Наверное, пошла охмурять этого несчастного, – решила я и, словно берберийская кобыла во время римского карнавала, погалопировала по Беговой. Стремительная ходьба – наилучшее лекарство от грусти и сомнений, но, не пройдя и трех минут, я замедлила шаг у колонны Марка А. Он был добрым и усталым судьей, недосягаемой шкалой ценностей: «Спокойствие, только спокойствие», – словно мантру, произносил он все время и флегматично взирал со своего коня в лучшую даль. «Справедливость, размеренность, скептицизм, чувство долга». В нем я искала себе опору, но, будучи изнутри пропечена хорошенько тем, что пришло вслед за его временем, каждый раз, подходя к колонне, сквозь грохот машин и гул толпы пыталась расслышать шорох крыльев его Гения и вызвать его на спор. «Мешает ли математика субъективности? – спрашивала я его. – Так что, выбросить черный список провинившихся? Действительно ли лучшее наказание подлецам – не быть такими, как они? А по морде? А из нагана?» Гений шелестел крыльями и печально вздыхал.

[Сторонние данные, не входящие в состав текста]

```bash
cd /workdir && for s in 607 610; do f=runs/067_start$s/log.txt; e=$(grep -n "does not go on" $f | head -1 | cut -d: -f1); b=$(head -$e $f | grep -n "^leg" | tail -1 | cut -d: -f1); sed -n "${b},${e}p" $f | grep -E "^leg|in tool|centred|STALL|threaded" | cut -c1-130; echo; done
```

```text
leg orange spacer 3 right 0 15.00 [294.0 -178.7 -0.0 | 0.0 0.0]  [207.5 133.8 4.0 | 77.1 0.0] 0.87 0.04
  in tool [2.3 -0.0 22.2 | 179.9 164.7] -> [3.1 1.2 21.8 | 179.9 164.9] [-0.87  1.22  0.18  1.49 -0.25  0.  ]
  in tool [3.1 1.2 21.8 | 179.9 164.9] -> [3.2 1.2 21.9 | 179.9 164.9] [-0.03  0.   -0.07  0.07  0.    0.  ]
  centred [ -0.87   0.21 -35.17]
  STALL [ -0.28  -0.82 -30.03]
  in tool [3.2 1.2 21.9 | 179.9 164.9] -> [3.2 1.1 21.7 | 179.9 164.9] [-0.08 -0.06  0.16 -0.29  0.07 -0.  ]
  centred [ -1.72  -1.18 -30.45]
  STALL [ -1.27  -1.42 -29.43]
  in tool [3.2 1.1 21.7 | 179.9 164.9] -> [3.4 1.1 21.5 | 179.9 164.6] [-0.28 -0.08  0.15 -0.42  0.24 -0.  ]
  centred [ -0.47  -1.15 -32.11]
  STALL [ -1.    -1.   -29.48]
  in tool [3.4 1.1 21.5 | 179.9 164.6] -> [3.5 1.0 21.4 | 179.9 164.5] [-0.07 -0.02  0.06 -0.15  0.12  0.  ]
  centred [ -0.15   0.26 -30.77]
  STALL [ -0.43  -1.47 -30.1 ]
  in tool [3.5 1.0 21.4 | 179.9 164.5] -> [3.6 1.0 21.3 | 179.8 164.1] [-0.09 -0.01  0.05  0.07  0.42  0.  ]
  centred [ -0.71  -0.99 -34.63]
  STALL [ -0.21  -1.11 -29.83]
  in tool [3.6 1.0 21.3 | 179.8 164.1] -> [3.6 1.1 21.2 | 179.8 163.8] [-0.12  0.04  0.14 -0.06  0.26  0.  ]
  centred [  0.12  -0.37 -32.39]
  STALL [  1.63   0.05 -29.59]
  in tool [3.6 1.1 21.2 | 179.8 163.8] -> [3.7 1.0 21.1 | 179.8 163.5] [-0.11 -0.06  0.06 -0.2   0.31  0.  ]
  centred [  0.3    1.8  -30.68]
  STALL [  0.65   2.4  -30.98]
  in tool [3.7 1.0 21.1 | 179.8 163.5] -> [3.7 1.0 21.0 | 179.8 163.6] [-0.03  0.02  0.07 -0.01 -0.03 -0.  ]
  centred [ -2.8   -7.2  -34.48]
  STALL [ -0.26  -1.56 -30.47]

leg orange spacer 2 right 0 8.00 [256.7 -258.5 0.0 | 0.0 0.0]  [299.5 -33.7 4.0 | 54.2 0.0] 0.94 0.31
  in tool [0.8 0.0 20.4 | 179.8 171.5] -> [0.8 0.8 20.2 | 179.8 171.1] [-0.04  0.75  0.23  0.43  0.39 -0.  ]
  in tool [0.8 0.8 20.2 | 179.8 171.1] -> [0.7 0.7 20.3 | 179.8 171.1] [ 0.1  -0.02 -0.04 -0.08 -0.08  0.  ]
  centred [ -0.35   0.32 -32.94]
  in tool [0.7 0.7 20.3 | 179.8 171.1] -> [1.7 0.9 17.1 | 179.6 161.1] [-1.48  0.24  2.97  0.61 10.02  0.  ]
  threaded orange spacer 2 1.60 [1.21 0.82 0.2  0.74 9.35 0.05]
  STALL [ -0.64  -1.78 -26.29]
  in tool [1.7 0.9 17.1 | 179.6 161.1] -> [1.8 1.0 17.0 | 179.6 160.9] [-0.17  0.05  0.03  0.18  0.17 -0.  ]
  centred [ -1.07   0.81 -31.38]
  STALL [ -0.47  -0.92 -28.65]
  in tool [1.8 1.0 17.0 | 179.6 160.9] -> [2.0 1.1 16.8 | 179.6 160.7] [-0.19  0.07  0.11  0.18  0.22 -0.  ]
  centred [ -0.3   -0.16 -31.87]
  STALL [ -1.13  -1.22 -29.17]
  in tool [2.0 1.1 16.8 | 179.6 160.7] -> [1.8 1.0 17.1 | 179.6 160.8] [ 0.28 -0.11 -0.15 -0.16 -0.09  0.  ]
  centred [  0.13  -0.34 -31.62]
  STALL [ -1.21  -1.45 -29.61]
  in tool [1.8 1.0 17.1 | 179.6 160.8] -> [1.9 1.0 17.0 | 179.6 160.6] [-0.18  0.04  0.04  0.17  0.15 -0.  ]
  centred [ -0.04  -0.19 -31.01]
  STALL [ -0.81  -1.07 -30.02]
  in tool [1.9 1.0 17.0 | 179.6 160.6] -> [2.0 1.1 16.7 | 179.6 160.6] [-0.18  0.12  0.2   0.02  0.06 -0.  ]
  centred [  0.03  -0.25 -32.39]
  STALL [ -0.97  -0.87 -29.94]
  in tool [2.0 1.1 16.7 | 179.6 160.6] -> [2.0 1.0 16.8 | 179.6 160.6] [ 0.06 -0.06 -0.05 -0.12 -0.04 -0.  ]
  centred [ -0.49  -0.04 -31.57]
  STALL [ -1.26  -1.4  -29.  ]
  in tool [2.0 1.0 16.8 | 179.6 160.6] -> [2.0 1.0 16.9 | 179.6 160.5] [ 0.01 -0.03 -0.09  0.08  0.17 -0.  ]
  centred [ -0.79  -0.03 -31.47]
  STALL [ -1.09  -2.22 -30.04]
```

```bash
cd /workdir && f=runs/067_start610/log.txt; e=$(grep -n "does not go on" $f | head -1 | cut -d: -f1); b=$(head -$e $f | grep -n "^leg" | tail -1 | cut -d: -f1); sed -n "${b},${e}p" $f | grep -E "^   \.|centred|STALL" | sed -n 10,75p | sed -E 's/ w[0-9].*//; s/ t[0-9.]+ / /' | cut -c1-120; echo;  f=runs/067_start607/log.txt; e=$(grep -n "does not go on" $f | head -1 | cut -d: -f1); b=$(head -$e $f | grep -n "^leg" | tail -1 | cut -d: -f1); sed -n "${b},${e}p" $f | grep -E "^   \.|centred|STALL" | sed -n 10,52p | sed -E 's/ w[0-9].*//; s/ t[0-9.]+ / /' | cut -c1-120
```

Марк Аврелий был уверен в благожелательности и выверенности природы, но сегодня никакой маяк не смог бы указать ориентир, отделяющий искусственное от естественного. Древнее желание улучшить себя – не быть хотя бы потным и зловонным, – о котором говорил император, зашло в наши дни слишком далеко, чтобы можно было вернуться к натуре. Он считал, что нужно ко всему относиться бесстрастно, расщеплять любое чувство и действие на составляющие, отсеивать шелуху душевных порывов. Словно не переваренные больным желудком тунец, овсяные хлопья, яблоки, они должны были изрыгаться в никуда в виде вонючих отдельностей. Он признавал ход вещей заранее правильным, был миролюбцем, смиренно вел войны и отправлял невинных людей на смертную казнь. Сгрудившиеся на барельефах «плохие» варвары и «хорошие» римляне, безжалостно сеющие вокруг мертвых, напоминали киножанр спагетти-вестерна. Император, который на своей погребально-триумфальной колонне был изображен более крупным, чем все, в жизни сторонился любой показухи. Подавляя любую эмоцию, он старался быть разумным гражданином. Догадывался ли он, что мысль связана с творчеством, обреченным на субъективность? Он служил родине изо всех сил, создал социалку, глубоко сочувствуя обделенным, и облегчил участь рабов, но из-за любви к греческому ослабил латынь, а значит, и мощь своего государства, которое рухнуло под натиском новой простоты. Всем все прощал, а чтобы было проще расстаться однажды с жизнью, он учил ее презирать.